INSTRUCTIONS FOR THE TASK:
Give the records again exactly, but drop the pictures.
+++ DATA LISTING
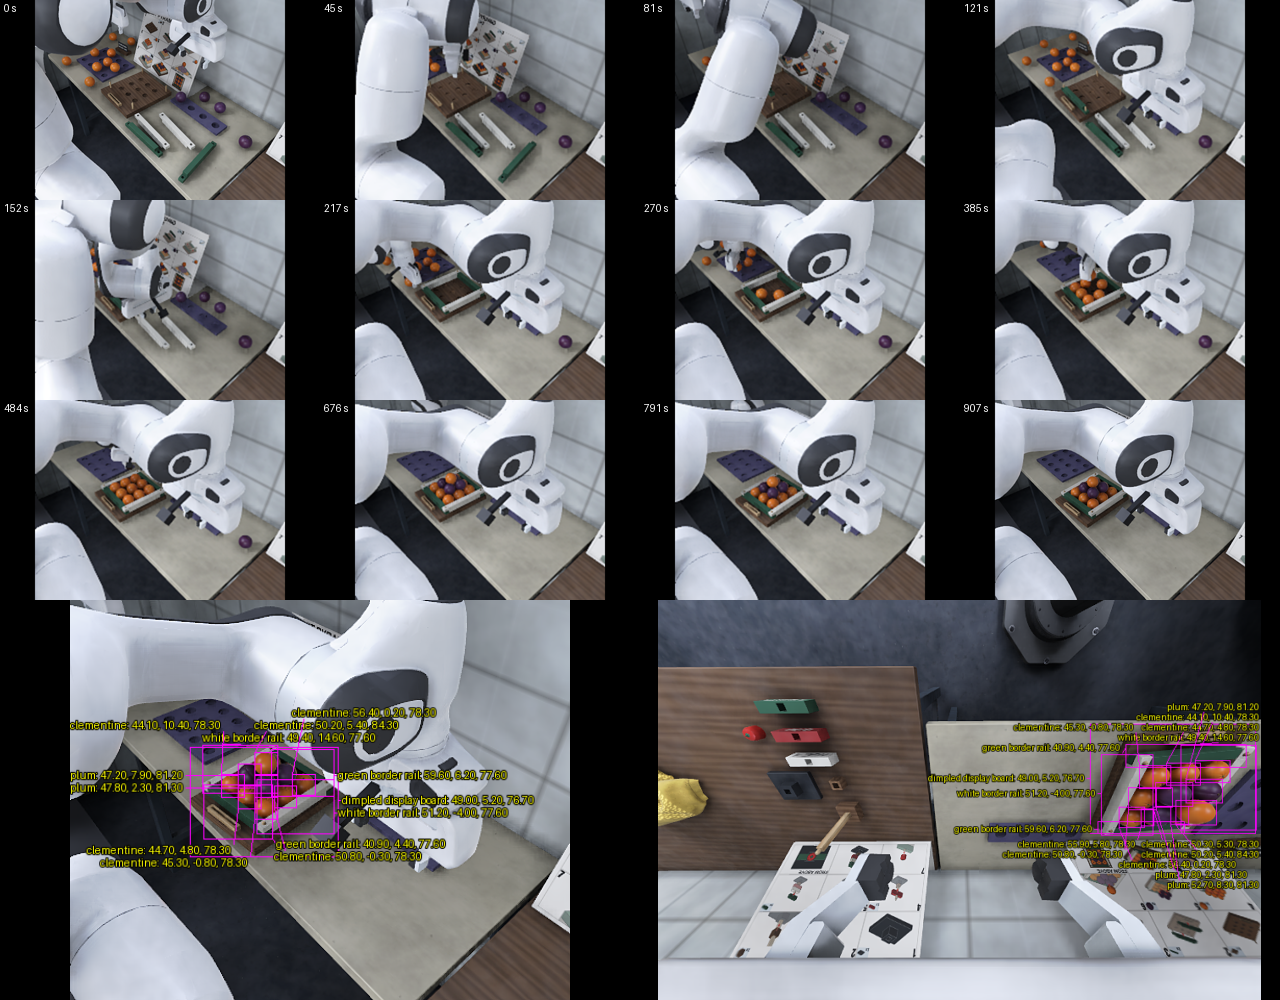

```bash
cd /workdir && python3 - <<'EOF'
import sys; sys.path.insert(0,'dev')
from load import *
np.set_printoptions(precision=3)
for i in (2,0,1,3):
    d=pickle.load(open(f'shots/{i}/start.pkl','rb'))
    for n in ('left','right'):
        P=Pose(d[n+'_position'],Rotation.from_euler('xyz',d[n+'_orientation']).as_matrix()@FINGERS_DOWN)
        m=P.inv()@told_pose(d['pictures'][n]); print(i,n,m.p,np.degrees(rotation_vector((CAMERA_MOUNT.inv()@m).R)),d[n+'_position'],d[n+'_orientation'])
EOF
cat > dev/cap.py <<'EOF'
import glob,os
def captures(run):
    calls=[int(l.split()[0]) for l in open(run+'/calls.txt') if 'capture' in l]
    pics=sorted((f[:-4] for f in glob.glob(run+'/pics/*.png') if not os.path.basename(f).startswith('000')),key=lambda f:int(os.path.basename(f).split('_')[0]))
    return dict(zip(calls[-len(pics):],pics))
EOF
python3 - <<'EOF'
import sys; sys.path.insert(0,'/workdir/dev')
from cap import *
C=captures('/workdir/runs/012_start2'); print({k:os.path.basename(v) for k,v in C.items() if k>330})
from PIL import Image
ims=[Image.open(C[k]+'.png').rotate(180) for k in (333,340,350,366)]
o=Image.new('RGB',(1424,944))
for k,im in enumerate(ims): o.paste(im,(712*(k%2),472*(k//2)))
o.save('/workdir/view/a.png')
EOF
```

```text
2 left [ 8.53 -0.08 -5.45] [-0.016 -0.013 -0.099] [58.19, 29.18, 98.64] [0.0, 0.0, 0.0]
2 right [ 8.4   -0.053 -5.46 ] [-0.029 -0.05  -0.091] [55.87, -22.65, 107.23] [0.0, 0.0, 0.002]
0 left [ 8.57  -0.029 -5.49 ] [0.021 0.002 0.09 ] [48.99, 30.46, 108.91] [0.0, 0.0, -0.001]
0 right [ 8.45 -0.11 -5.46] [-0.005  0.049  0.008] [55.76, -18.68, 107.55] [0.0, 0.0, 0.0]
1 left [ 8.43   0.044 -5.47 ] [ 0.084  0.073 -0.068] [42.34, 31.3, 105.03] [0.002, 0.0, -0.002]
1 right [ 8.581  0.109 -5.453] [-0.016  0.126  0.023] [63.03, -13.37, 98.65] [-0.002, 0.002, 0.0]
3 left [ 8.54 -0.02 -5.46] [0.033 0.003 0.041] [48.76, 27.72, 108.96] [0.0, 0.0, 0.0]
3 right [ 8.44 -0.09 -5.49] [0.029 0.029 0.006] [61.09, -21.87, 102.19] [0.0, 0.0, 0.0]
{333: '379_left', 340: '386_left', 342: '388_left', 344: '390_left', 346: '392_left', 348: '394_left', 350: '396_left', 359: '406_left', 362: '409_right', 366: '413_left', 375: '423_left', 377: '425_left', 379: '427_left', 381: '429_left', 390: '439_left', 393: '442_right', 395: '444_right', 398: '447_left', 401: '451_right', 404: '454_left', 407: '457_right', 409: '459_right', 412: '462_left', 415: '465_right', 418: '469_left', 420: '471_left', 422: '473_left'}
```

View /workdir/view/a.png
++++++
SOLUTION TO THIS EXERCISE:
```bash
cd /workdir && python3 - <<'EOF'
import sys; sys.path.insert(0,'dev')
from load import *
np.set_printoptions(precision=3)
for i in (2,0,1,3):
    d=pickle.load(open(f'shots/{i}/start.pkl','rb'))
    for n in ('left','right'):
        P=Pose(d[n+'_position'],Rotation.from_euler('xyz',d[n+'_orientation']).as_matrix()@FINGERS_DOWN)
        m=P.inv()@told_pose(d['pictures'][n]); print(i,n,m.p,np.degrees(rotation_vector((CAMERA_MOUNT.inv()@m).R)),d[n+'_position'],d[n+'_orientation'])
EOF
cat > dev/cap.py <<'EOF'
import glob,os
def captures(run):
    calls=[int(l.split()[0]) for l in open(run+'/calls.txt') if 'capture' in l]
    pics=sorted((f[:-4] for f in glob.glob(run+'/pics/*.png') if not os.path.basename(f).startswith('000')),key=lambda f:int(os.path.basename(f).split('_')[0]))
    return dict(zip(calls[-len(pics):],pics))
EOF
python3 - <<'EOF'
import sys; sys.path.insert(0,'/workdir/dev')
from cap import *
C=captures('/workdir/runs/012_start2'); print({k:os.path.basename(v) for k,v in C.items() if k>330})
from PIL import Image
ims=[Image.open(C[k]+'.png').rotate(180) for k in (333,340,350,366)]
o=Image.new('RGB',(1424,944))
for k,im in enumerate(ims): o.paste(im,(712*(k%2),472*(k//2)))
o.save('/workdir/view/a.png')
EOF
```

```text
2 left [ 8.53 -0.08 -5.45] [-0.016 -0.013 -0.099] [58.19, 29.18, 98.64] [0.0, 0.0, 0.0]
2 right [ 8.4   -0.053 -5.46 ] [-0.029 -0.05  -0.091] [55.87, -22.65, 107.23] [0.0, 0.0, 0.002]
0 left [ 8.57  -0.029 -5.49 ] [0.021 0.002 0.09 ] [48.99, 30.46, 108.91] [0.0, 0.0, -0.001]
0 right [ 8.45 -0.11 -5.46] [-0.005  0.049  0.008] [55.76, -18.68, 107.55] [0.0, 0.0, 0.0]
1 left [ 8.43   0.044 -5.47 ] [ 0.084  0.073 -0.068] [42.34, 31.3, 105.03] [0.002, 0.0, -0.002]
1 right [ 8.581  0.109 -5.453] [-0.016  0.126  0.023] [63.03, -13.37, 98.65] [-0.002, 0.002, 0.0]
3 left [ 8.54 -0.02 -5.46] [0.033 0.003 0.041] [48.76, 27.72, 108.96] [0.0, 0.0, 0.0]
3 right [ 8.44 -0.09 -5.49] [0.029 0.029 0.006] [61.09, -21.87, 102.19] [0.0, 0.0, 0.0]
{333: '379_left', 340: '386_left', 342: '388_left', 344: '390_left', 346: '392_left', 348: '394_left', 350: '396_left', 359: '406_left', 362: '409_right', 366: '413_left', 375: '423_left', 377: '425_left', 379: '427_left', 381: '429_left', 390: '439_left', 393: '442_right', 395: '444_right', 398: '447_left', 401: '451_right', 404: '454_left', 407: '457_right', 409: '459_right', 412: '462_left', 415: '465_right', 418: '469_left', 420: '471_left', 422: '473_left'}
```

View /workdir/view/a.png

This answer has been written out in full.